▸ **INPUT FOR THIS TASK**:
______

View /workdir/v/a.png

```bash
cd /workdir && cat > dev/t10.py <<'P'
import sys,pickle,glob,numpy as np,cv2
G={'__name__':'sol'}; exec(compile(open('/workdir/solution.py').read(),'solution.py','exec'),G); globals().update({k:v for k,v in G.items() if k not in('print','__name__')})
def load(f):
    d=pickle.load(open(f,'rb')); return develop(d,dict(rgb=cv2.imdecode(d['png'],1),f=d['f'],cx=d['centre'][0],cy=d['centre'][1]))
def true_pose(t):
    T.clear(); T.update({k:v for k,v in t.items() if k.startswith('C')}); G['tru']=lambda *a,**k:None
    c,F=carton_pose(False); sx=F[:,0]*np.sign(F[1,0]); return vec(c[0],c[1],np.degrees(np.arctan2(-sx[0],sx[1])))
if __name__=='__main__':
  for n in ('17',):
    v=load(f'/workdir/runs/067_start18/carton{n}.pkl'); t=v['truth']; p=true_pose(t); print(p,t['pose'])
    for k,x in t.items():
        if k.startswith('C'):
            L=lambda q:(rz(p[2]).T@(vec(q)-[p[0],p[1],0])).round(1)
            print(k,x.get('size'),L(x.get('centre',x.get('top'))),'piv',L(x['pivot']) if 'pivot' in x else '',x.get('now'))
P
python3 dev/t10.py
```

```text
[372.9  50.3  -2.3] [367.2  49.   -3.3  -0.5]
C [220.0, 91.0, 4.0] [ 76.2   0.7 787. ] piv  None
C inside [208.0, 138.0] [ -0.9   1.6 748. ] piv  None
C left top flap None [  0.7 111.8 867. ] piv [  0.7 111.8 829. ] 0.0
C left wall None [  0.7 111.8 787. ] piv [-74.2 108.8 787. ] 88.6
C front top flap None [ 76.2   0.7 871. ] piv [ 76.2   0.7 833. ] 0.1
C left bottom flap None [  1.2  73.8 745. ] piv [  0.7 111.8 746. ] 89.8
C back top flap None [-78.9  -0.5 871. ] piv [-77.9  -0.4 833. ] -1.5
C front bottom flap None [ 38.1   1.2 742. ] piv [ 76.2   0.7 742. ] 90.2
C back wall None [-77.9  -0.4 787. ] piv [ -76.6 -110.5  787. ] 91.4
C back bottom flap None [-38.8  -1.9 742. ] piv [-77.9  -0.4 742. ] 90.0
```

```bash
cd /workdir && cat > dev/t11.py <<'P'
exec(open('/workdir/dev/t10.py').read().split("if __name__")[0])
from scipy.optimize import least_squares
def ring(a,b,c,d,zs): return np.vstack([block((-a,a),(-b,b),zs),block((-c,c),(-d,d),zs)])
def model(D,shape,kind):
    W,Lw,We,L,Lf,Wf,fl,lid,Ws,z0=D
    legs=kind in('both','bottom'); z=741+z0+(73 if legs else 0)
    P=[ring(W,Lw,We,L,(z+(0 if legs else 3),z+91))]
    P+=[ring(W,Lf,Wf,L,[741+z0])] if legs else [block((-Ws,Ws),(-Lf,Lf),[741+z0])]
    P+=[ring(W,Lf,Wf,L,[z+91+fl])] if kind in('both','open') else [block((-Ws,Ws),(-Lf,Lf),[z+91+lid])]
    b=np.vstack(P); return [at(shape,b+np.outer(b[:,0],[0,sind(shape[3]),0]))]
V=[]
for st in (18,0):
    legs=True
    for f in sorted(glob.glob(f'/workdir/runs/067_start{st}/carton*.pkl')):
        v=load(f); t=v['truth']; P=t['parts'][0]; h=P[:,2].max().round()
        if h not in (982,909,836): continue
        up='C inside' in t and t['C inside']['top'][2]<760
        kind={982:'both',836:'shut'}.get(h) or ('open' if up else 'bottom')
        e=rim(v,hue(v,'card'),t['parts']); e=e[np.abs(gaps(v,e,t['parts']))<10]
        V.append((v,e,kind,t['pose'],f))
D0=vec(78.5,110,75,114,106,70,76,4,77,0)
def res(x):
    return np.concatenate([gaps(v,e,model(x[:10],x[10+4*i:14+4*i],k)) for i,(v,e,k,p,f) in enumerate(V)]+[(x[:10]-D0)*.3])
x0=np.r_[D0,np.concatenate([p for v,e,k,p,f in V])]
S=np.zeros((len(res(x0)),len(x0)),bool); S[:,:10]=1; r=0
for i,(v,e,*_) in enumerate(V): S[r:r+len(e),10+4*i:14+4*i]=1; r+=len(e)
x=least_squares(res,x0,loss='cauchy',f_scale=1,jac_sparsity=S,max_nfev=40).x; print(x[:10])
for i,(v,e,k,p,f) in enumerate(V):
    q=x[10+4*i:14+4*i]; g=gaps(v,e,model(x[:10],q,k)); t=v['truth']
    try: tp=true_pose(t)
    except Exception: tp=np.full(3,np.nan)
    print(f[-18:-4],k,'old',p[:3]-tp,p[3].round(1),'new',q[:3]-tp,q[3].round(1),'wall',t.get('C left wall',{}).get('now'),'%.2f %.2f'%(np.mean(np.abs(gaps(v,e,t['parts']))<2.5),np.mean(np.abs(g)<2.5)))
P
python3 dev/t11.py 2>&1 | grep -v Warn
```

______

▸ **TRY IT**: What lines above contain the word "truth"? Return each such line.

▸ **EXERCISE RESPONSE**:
    v=load(f'/workdir/runs/067_start18/carton{n}.pkl'); t=v['truth']; p=true_pose(t); print(p,t['pose'])
        v=load(f); t=v['truth']; P=t['parts'][0]; h=P[:,2].max().round()
    q=x[10+4*i:14+4*i]; g=gaps(v,e,model(x[:10],q,k)); t=v['truth']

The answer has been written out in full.